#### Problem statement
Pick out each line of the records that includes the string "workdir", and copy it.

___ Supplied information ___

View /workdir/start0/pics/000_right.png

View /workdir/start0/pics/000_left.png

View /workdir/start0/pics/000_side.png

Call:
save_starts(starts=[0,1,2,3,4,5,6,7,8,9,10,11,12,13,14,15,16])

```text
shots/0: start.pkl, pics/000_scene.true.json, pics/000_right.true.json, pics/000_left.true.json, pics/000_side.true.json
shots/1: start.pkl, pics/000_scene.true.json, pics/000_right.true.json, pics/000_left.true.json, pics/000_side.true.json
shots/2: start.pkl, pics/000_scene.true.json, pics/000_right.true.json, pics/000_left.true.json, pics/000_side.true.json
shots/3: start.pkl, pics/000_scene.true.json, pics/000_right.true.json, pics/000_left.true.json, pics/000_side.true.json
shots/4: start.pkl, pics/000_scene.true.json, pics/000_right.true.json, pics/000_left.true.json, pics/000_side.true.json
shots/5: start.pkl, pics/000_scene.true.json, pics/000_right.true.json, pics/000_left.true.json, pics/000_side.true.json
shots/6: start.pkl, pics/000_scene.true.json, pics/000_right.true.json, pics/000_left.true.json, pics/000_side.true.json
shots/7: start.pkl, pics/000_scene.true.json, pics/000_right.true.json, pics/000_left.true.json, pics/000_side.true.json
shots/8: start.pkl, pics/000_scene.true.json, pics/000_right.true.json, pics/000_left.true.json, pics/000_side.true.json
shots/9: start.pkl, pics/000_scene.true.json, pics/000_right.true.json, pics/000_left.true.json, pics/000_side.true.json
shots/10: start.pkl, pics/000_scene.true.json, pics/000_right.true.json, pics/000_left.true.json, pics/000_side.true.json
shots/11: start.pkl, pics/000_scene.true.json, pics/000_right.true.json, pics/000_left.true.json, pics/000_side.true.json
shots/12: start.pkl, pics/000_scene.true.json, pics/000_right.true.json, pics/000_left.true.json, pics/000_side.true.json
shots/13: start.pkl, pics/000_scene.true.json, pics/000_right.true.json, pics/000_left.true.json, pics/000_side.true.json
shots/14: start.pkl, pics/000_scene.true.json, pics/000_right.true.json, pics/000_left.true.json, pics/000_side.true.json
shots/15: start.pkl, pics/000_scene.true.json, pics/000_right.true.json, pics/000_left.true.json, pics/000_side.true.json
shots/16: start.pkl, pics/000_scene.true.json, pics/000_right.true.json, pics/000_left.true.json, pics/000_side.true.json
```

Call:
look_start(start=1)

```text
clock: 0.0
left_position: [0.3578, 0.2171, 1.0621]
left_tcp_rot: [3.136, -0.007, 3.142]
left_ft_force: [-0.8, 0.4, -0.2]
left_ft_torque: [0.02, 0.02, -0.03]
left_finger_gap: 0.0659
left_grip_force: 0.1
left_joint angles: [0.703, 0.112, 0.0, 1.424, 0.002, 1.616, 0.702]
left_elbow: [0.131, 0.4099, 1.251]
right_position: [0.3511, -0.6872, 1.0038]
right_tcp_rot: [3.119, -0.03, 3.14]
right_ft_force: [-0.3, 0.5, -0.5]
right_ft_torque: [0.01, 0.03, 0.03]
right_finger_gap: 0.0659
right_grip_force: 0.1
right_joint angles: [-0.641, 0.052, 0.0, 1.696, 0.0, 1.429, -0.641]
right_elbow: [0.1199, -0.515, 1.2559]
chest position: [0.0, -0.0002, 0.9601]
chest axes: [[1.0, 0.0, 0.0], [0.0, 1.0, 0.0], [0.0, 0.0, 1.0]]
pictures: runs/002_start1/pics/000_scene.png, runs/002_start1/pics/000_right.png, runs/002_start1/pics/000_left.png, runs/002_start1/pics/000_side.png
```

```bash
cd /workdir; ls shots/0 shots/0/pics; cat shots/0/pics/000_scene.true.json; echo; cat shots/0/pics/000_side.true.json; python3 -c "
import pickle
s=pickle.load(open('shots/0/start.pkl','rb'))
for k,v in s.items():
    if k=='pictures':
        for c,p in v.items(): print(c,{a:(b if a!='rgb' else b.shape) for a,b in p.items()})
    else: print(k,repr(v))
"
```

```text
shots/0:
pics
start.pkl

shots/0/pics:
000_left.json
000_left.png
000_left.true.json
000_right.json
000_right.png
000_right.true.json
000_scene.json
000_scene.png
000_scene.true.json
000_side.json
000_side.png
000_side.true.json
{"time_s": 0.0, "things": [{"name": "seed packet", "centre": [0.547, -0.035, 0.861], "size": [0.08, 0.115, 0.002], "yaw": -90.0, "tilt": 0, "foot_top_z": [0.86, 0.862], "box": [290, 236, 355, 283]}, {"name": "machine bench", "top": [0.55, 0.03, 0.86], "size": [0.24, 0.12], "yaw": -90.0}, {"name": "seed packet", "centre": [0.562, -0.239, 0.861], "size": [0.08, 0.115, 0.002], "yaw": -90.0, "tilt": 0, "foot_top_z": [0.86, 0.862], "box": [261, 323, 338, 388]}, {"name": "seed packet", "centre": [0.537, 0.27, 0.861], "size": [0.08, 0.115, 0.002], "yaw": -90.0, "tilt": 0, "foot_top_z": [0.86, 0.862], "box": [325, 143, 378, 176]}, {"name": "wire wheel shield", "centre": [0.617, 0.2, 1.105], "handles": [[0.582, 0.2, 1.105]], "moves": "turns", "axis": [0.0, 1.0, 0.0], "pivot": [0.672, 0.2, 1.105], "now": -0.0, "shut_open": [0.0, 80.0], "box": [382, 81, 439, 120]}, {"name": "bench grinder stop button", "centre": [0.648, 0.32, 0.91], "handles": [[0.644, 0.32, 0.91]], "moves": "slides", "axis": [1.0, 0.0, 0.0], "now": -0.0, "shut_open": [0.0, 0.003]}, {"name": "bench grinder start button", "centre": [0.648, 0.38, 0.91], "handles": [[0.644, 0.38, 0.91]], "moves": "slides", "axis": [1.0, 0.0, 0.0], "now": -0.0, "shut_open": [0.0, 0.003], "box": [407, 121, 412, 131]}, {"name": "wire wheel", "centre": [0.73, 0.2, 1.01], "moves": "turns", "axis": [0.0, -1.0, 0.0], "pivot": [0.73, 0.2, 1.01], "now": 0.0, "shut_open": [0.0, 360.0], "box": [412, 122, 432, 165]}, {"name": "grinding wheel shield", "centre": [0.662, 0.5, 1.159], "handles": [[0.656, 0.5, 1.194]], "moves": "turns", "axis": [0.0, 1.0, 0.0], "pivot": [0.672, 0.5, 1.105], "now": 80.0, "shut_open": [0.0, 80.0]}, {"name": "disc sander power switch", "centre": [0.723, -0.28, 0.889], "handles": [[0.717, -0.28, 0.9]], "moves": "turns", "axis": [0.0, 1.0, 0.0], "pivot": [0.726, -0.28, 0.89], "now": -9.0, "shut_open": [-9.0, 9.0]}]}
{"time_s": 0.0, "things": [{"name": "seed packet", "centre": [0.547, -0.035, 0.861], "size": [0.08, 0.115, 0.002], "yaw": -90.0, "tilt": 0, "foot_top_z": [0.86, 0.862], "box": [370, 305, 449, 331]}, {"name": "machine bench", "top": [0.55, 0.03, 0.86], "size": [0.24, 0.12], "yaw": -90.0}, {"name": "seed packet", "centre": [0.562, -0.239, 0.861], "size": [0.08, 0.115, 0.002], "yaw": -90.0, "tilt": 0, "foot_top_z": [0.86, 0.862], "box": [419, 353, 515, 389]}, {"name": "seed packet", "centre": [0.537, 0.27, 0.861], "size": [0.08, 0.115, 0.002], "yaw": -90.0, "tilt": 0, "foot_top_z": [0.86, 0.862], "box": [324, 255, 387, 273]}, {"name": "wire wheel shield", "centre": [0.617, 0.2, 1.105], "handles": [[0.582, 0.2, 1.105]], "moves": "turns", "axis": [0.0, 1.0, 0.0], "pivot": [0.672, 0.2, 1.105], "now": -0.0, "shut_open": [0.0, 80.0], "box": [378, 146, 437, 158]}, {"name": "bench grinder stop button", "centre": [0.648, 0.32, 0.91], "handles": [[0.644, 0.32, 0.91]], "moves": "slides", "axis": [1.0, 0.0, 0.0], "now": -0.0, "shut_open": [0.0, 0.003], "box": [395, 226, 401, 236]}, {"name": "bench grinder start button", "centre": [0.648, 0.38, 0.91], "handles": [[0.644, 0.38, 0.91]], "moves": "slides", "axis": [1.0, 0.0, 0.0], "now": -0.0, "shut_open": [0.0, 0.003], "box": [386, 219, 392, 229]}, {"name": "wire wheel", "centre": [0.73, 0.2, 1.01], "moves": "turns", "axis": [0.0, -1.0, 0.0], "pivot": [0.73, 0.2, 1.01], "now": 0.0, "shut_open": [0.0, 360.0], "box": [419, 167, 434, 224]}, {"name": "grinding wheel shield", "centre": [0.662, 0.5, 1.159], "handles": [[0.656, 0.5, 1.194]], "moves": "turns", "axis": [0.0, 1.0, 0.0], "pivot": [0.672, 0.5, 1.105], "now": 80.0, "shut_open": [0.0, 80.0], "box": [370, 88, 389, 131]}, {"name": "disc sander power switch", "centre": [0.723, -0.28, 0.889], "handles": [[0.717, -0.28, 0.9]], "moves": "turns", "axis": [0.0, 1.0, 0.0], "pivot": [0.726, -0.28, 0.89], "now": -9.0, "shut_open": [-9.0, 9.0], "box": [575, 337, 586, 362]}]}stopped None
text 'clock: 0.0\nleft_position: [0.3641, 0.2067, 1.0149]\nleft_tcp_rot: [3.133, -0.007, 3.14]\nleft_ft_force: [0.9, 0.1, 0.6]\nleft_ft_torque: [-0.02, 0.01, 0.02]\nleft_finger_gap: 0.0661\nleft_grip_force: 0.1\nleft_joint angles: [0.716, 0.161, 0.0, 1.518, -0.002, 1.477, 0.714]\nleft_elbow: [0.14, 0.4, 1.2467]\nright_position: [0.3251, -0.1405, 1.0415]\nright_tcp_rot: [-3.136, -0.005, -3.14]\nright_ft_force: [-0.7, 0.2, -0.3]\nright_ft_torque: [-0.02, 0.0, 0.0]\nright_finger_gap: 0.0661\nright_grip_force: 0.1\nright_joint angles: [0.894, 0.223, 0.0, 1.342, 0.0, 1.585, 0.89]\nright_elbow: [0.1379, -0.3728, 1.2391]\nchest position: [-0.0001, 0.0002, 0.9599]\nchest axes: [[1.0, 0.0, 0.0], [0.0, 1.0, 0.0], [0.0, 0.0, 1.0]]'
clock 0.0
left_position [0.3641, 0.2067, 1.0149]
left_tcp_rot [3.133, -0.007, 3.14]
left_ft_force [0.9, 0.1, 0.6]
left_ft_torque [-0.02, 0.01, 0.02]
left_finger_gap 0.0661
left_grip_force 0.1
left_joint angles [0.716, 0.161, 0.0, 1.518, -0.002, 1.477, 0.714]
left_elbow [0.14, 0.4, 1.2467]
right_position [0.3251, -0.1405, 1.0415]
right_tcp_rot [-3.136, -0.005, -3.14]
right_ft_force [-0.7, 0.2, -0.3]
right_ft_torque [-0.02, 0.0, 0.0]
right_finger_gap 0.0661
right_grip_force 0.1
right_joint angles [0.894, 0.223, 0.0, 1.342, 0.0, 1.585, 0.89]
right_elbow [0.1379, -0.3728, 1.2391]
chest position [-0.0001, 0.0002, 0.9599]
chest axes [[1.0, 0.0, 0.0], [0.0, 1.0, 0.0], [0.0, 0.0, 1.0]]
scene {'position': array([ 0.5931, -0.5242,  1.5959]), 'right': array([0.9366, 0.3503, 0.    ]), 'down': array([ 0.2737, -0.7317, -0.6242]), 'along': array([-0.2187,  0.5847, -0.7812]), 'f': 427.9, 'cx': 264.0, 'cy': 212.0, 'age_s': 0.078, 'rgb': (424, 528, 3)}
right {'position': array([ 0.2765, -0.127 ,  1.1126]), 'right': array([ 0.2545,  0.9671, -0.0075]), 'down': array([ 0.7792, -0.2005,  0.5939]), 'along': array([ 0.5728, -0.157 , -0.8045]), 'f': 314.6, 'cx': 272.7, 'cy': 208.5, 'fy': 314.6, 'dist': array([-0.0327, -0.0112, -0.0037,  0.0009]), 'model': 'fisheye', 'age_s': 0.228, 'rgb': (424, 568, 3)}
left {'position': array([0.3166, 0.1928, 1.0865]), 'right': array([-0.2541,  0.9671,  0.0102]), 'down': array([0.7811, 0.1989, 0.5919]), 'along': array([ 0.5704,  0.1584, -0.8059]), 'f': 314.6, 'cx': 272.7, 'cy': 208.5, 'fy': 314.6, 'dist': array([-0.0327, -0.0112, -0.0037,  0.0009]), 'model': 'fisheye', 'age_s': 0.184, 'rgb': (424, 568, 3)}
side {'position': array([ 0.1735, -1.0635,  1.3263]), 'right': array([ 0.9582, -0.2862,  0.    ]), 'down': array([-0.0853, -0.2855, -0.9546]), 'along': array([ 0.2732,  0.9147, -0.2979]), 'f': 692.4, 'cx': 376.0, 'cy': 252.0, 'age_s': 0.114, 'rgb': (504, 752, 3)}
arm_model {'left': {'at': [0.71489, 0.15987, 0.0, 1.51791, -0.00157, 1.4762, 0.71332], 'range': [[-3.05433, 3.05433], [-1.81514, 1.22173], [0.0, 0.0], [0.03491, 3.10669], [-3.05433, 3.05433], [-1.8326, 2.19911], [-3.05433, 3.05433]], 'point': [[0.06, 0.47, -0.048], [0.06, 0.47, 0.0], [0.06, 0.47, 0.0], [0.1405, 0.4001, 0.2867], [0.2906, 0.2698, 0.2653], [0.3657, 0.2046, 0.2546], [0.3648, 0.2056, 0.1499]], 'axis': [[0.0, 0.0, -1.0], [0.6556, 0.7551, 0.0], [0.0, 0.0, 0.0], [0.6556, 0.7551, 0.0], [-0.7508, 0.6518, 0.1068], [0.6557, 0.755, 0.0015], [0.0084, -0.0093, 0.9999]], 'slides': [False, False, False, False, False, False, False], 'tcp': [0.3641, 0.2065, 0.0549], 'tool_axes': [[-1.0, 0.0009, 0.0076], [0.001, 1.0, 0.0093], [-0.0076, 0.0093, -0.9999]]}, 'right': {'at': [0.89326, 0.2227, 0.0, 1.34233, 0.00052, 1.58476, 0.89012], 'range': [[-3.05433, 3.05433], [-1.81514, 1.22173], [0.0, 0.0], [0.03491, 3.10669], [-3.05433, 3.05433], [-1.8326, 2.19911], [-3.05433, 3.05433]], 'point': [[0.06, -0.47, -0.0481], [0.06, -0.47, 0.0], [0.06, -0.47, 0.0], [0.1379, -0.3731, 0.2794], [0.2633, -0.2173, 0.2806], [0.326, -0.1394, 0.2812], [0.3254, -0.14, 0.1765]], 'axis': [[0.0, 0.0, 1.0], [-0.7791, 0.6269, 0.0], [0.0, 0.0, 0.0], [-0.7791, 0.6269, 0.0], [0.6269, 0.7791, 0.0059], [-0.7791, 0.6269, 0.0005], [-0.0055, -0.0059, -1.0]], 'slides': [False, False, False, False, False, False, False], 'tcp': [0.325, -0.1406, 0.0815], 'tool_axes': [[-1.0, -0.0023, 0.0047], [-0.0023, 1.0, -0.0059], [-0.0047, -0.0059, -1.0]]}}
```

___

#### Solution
View /workdir/start0/pics/000_right.png
View /workdir/start0/pics/000_left.png
View /workdir/start0/pics/000_side.png
cd /workdir; ls shots/0 shots/0/pics; cat shots/0/pics/000_scene.true.json; echo; cat shots/0/pics/000_side.true.json; python3 -c "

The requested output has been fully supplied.